Obviously, not every presentation is worth that kind of investment of time. If they give the talk while stuck in that valley, the audience will sense it. Their words will sound recited, or there will be painful moments where they stare into the middle distance, or cast their eyes upward, as they struggle to remember their lines.
This creates distance between the speaker and the audience. Getting past this point is simple, fortunately. Then you can focus on delivering the talk with meaning and authenticity. Go with bullet points on note cards. Focus on remembering the transitions from one bullet point to the next.
Also pay attention to your tone. Just be you. Some speakers project too much ego. They sound condescending or full of themselves, and the audience shuts down. For inexperienced speakers, the physical act of being onstage can be the most difficult part of giving a presentation—but people tend to overestimate its importance. And when it comes to stage presence, a little coaching can go a long way. The biggest mistake we see in early rehearsals is that people move their bodies too much.
They sway from side to side, or shift their weight from one leg to the other. Simply getting a person to keep his or her lower body motionless can dramatically improve stage presence.
But the vast majority are better off standing still and relying on hand gestures for emphasis. Perhaps the most important physical act onstage is making eye contact. Find five or six friendly-looking people in different parts of the audience and look them in the eye as you speak.
That eye contact is incredibly powerful, and it will do more than anything else to help your talk land. People deal with this in different ways. Many speakers stay out in the audience until the moment they go on; this can work well, because keeping your mind engaged in the earlier speakers can distract you and limit nervousness.

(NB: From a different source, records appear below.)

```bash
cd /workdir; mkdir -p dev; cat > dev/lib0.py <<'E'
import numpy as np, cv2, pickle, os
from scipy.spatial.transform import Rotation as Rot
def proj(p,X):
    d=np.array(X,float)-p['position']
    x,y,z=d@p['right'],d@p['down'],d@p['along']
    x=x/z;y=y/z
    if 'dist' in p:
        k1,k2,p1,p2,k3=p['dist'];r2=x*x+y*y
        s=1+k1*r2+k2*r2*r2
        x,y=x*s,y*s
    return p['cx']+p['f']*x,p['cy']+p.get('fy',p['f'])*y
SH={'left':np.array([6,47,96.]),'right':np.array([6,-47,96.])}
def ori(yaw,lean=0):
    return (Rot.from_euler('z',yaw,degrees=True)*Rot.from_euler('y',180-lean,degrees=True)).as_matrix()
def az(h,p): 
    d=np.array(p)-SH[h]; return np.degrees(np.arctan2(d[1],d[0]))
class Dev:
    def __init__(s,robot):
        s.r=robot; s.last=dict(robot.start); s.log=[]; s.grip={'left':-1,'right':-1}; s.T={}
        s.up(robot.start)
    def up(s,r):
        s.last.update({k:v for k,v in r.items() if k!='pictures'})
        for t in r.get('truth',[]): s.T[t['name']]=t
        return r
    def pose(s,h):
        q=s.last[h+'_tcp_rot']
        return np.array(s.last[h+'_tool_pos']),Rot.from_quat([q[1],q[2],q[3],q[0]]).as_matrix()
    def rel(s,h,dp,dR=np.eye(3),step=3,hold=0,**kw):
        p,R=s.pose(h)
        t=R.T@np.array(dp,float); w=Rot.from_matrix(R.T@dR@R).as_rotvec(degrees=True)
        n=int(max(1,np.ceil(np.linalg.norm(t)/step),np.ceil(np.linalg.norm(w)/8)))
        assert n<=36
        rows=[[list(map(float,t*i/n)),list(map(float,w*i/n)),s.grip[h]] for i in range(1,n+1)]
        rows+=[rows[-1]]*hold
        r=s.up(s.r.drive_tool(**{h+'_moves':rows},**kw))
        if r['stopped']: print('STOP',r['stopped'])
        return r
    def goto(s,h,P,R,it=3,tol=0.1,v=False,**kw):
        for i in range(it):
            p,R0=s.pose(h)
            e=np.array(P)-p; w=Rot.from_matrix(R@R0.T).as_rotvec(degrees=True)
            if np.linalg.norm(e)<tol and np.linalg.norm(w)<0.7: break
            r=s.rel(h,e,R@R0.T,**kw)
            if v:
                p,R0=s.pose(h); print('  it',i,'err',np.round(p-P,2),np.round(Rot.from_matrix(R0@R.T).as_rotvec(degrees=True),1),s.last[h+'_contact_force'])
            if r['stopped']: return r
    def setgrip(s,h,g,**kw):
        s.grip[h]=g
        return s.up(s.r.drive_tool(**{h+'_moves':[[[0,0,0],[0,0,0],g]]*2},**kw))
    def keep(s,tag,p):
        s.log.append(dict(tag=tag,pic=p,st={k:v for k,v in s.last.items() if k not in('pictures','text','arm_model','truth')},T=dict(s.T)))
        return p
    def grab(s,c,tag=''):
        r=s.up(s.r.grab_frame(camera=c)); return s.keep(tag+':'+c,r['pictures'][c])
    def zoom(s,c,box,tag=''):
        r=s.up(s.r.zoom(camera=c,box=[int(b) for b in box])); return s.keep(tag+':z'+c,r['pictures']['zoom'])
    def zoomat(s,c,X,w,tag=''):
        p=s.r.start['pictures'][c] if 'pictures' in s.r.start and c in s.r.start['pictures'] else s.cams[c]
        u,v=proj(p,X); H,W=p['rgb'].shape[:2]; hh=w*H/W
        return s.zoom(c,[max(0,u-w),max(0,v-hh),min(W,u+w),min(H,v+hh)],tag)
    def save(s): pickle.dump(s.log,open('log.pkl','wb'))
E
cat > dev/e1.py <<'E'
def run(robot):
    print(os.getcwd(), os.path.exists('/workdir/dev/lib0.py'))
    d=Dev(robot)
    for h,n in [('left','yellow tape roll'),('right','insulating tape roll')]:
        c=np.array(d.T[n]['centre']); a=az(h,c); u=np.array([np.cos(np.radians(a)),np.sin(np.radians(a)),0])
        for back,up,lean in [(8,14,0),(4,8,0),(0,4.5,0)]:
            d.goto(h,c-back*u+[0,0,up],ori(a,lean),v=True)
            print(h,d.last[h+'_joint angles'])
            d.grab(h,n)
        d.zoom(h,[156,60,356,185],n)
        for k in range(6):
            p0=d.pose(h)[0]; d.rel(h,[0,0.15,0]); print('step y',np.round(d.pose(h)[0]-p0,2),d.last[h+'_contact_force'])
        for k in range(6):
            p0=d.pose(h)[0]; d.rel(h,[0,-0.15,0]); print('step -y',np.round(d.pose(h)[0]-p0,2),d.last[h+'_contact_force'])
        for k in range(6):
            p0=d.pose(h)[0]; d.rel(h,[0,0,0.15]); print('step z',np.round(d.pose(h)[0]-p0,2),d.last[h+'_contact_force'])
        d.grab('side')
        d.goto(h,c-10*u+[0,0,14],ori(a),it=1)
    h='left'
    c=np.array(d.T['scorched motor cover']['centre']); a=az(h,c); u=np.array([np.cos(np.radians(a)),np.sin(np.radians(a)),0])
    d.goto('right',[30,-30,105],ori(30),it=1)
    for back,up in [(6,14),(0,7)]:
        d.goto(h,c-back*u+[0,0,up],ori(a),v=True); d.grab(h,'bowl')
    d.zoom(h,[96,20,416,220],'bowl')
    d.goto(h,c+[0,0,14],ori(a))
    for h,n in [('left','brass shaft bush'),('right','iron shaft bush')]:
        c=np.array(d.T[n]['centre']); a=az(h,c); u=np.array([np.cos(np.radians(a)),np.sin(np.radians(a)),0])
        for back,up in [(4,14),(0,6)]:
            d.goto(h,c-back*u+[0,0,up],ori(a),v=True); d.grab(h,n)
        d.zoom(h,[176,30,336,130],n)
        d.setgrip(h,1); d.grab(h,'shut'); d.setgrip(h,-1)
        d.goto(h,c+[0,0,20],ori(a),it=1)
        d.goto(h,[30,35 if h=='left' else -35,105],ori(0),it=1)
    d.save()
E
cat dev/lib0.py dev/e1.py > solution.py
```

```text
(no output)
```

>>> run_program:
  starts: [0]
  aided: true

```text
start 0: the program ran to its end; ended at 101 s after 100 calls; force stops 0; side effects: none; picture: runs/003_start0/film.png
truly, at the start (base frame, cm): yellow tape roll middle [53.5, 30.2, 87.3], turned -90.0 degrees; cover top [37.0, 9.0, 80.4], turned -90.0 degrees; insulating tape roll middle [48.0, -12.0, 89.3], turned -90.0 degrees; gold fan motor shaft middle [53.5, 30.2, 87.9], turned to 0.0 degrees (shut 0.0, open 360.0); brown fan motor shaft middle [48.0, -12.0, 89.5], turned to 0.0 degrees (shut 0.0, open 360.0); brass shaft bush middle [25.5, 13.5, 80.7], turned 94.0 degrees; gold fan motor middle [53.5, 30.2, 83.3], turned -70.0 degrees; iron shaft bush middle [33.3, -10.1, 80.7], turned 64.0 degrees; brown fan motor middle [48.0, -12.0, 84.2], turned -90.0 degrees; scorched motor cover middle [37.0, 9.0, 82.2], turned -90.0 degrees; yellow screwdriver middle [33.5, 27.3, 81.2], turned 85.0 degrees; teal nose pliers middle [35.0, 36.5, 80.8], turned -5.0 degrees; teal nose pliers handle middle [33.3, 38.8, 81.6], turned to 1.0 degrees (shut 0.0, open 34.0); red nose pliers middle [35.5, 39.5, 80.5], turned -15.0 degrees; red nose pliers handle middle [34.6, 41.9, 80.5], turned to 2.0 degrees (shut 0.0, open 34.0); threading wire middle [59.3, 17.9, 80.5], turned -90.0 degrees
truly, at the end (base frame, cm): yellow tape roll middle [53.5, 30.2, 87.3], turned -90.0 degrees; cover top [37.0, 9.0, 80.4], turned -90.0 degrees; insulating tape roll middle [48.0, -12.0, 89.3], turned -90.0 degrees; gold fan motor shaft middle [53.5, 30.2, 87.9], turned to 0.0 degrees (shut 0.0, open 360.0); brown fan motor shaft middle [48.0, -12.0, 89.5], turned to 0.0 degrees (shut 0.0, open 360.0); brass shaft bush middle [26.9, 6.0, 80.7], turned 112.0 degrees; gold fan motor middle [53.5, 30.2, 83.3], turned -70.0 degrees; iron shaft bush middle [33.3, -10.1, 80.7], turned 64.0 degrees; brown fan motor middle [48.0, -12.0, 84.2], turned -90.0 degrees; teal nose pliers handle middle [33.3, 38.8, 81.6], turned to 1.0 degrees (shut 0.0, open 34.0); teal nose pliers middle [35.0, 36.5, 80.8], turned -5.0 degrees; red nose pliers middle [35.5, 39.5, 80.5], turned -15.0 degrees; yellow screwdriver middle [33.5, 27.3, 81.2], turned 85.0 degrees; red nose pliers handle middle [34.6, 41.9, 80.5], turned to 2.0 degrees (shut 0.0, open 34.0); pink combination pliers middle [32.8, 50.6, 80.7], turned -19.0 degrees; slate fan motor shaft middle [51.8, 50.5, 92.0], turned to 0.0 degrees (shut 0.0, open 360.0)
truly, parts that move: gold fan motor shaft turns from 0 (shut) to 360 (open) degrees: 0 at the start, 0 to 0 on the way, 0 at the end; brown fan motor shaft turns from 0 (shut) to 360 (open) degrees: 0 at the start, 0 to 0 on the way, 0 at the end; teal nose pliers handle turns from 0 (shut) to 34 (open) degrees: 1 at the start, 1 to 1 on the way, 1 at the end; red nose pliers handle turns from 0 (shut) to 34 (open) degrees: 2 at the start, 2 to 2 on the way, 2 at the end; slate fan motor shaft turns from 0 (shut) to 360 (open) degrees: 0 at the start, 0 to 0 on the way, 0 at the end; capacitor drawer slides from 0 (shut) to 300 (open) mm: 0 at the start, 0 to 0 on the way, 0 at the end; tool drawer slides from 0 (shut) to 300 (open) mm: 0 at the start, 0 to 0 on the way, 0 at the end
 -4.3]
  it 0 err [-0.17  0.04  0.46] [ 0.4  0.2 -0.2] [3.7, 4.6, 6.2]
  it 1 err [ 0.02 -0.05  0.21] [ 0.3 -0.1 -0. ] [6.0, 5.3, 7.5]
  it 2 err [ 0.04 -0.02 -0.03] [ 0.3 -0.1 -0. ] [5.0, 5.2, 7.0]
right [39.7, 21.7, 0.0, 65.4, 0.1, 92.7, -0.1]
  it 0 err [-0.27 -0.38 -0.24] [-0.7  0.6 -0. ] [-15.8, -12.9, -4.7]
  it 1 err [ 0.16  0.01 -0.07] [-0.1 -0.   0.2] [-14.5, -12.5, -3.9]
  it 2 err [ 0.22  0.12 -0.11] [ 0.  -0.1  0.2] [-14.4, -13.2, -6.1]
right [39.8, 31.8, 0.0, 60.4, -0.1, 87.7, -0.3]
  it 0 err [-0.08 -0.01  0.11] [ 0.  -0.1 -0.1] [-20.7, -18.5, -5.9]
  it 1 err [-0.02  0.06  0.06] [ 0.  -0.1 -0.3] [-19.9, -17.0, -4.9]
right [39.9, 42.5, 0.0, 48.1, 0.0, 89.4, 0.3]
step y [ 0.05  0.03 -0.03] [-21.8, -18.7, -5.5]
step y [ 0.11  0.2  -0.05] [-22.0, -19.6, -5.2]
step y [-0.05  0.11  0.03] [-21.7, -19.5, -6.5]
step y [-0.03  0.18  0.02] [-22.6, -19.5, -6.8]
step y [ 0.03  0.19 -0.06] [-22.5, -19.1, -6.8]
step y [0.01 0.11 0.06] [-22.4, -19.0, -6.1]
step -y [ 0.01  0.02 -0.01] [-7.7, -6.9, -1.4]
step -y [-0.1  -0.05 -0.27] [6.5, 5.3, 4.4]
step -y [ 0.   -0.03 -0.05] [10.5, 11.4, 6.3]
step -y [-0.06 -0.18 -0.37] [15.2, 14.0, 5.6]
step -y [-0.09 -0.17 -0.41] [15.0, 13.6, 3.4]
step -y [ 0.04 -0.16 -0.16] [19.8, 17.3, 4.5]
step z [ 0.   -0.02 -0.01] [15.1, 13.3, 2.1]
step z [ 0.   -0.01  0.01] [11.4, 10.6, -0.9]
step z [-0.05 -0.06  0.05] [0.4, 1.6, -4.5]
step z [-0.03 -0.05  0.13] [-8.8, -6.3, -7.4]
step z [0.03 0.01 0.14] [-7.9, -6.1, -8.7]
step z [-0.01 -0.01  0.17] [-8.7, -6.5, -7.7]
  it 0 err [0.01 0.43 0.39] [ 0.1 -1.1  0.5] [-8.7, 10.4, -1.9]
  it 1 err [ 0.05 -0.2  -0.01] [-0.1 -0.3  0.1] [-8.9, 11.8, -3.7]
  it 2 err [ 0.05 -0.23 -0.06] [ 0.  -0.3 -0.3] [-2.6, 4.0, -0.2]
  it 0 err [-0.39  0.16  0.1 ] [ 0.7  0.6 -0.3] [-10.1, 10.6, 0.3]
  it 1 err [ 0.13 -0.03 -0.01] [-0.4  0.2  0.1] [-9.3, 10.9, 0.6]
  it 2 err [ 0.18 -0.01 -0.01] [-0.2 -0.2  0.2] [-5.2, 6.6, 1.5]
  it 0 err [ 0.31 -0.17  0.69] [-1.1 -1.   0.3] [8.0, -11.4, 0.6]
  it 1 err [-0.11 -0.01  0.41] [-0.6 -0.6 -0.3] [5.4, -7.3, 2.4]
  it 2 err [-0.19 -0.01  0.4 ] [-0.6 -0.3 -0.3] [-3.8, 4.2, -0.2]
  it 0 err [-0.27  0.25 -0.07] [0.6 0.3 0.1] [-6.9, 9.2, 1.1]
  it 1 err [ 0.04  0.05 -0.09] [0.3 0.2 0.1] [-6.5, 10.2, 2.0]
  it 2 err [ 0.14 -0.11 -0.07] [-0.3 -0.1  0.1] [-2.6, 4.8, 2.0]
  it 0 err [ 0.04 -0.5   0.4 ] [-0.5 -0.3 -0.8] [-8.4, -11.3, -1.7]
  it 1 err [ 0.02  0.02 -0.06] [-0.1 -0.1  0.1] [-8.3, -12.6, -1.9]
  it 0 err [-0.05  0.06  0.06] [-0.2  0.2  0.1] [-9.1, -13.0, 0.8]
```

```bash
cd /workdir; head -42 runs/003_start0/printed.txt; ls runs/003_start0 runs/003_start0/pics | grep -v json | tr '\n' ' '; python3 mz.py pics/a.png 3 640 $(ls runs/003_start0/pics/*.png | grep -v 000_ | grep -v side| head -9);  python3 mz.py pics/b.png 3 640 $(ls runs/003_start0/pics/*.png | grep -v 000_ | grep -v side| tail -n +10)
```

She recommends that people spend time before a talk striding around, standing tall, and extending their bodies; these poses make you feel more powerful. But I think the single best advice is simply to breathe deeply before you go onstage.
It works. In general, people worry too much about nervousness. We asked Aaron to bottle his Keynote mojo so that others could benefit from it. Here, 10 tips for making an effective slide deck, split into two parts: the big, overarching goals, and the little tips and tricks that make your presentation sing.
He asked for permission to use the image, and credited the photographer, Blair Harkness. View the whole slidedeck from this presentation.